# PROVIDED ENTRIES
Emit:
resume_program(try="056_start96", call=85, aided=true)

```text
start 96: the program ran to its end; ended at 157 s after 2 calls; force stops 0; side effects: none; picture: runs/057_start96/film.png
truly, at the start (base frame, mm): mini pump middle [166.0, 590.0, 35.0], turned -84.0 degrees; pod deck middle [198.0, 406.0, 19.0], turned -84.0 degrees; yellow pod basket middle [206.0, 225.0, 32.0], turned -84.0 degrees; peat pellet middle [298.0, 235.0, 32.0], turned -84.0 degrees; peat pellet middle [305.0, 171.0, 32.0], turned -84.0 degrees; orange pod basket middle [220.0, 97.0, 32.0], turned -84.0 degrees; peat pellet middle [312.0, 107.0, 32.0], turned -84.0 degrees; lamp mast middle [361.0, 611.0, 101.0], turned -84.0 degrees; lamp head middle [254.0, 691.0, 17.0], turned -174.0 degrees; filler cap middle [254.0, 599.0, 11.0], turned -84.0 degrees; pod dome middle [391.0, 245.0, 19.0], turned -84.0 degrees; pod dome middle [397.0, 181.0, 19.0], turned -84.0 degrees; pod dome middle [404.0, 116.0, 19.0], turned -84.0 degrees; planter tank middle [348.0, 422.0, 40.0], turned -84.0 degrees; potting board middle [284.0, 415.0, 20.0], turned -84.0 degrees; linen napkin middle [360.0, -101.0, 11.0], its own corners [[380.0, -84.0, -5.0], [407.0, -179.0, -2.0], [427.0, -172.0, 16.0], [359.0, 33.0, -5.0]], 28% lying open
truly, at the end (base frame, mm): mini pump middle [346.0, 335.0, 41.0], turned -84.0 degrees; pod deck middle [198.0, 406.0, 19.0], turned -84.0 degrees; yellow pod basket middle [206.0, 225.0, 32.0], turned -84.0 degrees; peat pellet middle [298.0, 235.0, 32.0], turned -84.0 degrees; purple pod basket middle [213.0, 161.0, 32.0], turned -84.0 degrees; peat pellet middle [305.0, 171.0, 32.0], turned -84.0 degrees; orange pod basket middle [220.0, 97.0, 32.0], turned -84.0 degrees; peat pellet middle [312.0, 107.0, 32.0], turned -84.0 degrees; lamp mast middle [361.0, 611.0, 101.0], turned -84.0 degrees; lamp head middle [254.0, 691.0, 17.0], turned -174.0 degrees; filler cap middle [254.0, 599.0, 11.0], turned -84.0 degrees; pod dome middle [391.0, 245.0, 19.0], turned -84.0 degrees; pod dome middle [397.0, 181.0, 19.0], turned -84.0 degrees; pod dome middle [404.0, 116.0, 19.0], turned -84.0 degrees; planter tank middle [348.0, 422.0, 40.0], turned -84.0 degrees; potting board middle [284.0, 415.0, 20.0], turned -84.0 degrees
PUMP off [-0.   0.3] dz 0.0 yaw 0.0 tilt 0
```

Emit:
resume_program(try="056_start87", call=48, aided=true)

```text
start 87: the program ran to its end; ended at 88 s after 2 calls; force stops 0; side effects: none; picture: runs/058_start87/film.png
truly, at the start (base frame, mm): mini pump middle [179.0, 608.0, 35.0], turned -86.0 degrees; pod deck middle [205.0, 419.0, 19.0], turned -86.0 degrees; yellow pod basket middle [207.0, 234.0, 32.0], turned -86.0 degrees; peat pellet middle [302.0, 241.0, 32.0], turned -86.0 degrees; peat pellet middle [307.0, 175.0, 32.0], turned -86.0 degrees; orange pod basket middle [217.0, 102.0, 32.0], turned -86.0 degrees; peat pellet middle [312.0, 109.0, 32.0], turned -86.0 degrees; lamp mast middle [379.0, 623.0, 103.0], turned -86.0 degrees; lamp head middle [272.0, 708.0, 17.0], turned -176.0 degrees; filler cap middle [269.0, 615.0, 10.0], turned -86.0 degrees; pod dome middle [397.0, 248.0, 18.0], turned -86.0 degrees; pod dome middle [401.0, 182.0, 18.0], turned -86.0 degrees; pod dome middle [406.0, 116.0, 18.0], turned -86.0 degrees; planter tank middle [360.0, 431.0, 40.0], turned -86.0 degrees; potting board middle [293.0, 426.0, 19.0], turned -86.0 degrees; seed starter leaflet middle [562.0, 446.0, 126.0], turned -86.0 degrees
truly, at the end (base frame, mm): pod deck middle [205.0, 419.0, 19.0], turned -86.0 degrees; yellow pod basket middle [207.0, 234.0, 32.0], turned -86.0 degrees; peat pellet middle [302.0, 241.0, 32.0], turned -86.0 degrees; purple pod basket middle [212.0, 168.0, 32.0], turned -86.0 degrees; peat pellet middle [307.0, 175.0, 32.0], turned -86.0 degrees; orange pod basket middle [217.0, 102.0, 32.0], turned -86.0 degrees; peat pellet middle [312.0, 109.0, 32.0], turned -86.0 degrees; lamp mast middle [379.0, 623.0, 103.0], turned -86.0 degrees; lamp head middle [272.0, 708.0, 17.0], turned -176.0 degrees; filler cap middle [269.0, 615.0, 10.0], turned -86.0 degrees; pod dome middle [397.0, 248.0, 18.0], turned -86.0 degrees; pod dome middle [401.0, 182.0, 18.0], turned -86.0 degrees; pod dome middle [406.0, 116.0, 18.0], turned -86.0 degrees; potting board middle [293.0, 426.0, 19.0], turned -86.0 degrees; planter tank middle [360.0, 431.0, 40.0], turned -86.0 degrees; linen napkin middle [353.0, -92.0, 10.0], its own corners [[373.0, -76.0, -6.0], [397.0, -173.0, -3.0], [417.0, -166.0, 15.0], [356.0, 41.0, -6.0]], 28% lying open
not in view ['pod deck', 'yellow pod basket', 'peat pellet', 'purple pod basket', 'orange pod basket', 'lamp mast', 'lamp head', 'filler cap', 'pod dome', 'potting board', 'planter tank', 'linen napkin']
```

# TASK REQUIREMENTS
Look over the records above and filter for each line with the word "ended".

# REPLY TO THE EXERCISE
start 96: the program ran to its end; ended at 157 s after 2 calls; force stops 0; side effects: none; picture: runs/057_start96/film.png
start 87: the program ran to its end; ended at 88 s after 2 calls; force stops 0; side effects: none; picture: runs/058_start87/film.png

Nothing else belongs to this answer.